Утренняя безысходность отступила на шаг, и тоска несколько притупилась, но весь мой план все еще казался суетной бессмыслицей, никак не желая вновь наполниться содержанием, что вчера еще представлялось незыблемым и стойким. Быть может оно и оставалось таковым, только я не чувствовал его как должно, словно задавшись некстати трудным вопросом, который гнал от себя до того, несмотря на подошедший срок, а теперь застрял на нем, как на мели, не имея сил двинуться дальше. Я бродил по номеру, посматривая то в окно, то на старые газеты в углу, потом отыскал и перечел еще раз давешнюю статью, пытаясь вновь загореться, пусть хоть мщением, если уж не помогает ничто другое, но все это были полумеры, не годящиеся даже для самообмана. Я не ощущал себя мстителем и, даже вспоминая несуразное сновидение, не находил в нем повода подстегнуть собственную боевитость – тем более, что все страшное так и осталось грезой, а гиббсовы дела были несказанно далеки от моих. Да и потом, каждый сам расплачивается за свое – чем дальше, тем больше я проникался этой мыслью, еще и подчеркивая ее жирной линией, ограничивая круг действующих лиц лишь собственной драгоценной персоной. Это было нелегко – круг никак не желал сходиться в точку, обладая упругой твердостью, что быть может была мне и не по силам. Так ли легко отбросить и отрезать, утверждая браво единственность числа? Гиббсу-то небось легко, а мне, признаемся, все еще не очень, тем более, что своего у меня теперь – раз, два и обчелся. Может и раньше было не более, даже и с самого начала, но я во всяком случае об этом не знал. А потом – как лавина, открытие за открытием: дорогая Гретчен, ставшая чужой, ворох иллюзий, развеянный пеликаньим криком, Миа, которую отняли так скоро… Как там говаривал Арчибальд Белый – нет ни одного человека? С ударением на «человека», не просто так…

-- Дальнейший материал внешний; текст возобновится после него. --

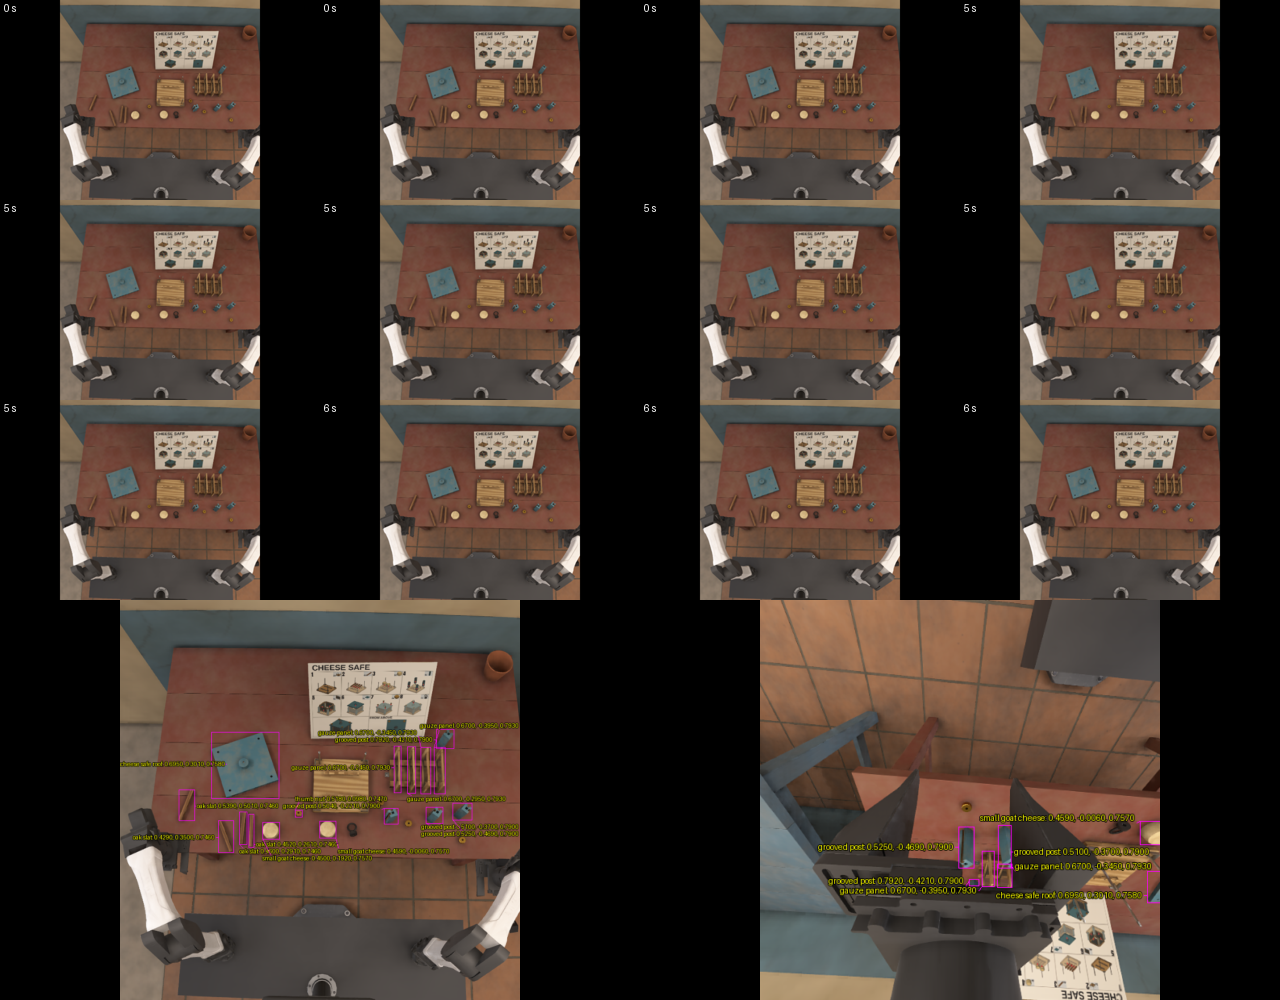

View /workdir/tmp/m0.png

Я глядел в потолок и искал в нем подсказки, но подсказок не предлагали, и рассчитывать на них было глупо. Даже задремать не удавалось, минуты проходили в отвратительном бодрствовании, полном недовольства и сомнений. Наконец, я рассердился на себя всерьез, а рассердившись, вдруг вновь обрел утерянную решимость, отогнал подальше надоедливые «для чего» и «зачем», поманил пальцем оробевшее «как» и усадил его на почетное место, всучив в руки маршальский жезл. И то: хватит искать содержание в еще и не сделанном вовсе. События должны следовать друг за другом, и каждому свой черед – и действию, и смыслу. В этом милосердие времени, единственное быть может, все остальное – лишь злостные подвохи, так что ж ты ропщешь вместо того, чтобы ценить?
Простая мысль оказалась целительной на редкость, и я вцепился в нее крепко, как только мог. Забудем одновременность, возрадуемся последовательной природе Хроноса. Пусть смыслы объявятся позже – придут или откроются, а может и не откроются, и не придут – а сейчас: в состоянии ли ты действовать и осуществлять задуманное? Да, отвечал я себе, могу и действовать, и осуществлять, все наготове и ничто не держит, так что и мучиться нечего, и нечего проявлять застарелую рефлексию по поводу причин и следствий.
Это все сон, тут же пришло оправдание, это все сон и Гиббс… Вспомнив Гиббса, я опять как-то разволновался, поймав себя на невнятном желании поделиться с ним всем передуманным в одиночку – передуманным и, будем надеяться, переделанным, но только когда весь план будет уже завершен. Как-то он посмотрит на мои деяния со стороны – отмахнется, как от мелочи, усмехнется презрительно или оценит и одобрит, а то – может еще и позавидует в чем? Ну, насчет позавидует – это вряд ли, но все равно занятно, есть тут некая лихость, и, к тому же, все поворачивается новой стороной – на исполнении уготовленного Юлиану дело и не кончается вовсе…
Так, так, так, размышлял я быстро, Гиббс конечно с трудом уловим, но все возможно при известном старании, Джереми должен знать, как с ним связаться. Он мне скорее всего не обрадуется, но я ведь не напрашиваюсь в компанию, мне только поделиться и все. Найду и расскажу – без утайки и в деталях. Чуть навязчиво, конечно, и зазорно на первый взгляд, но, с другой стороны, кажется, что и не зазорно совсем, а где-то даже отважно и единственно верно, зависит от того, как посмотреть!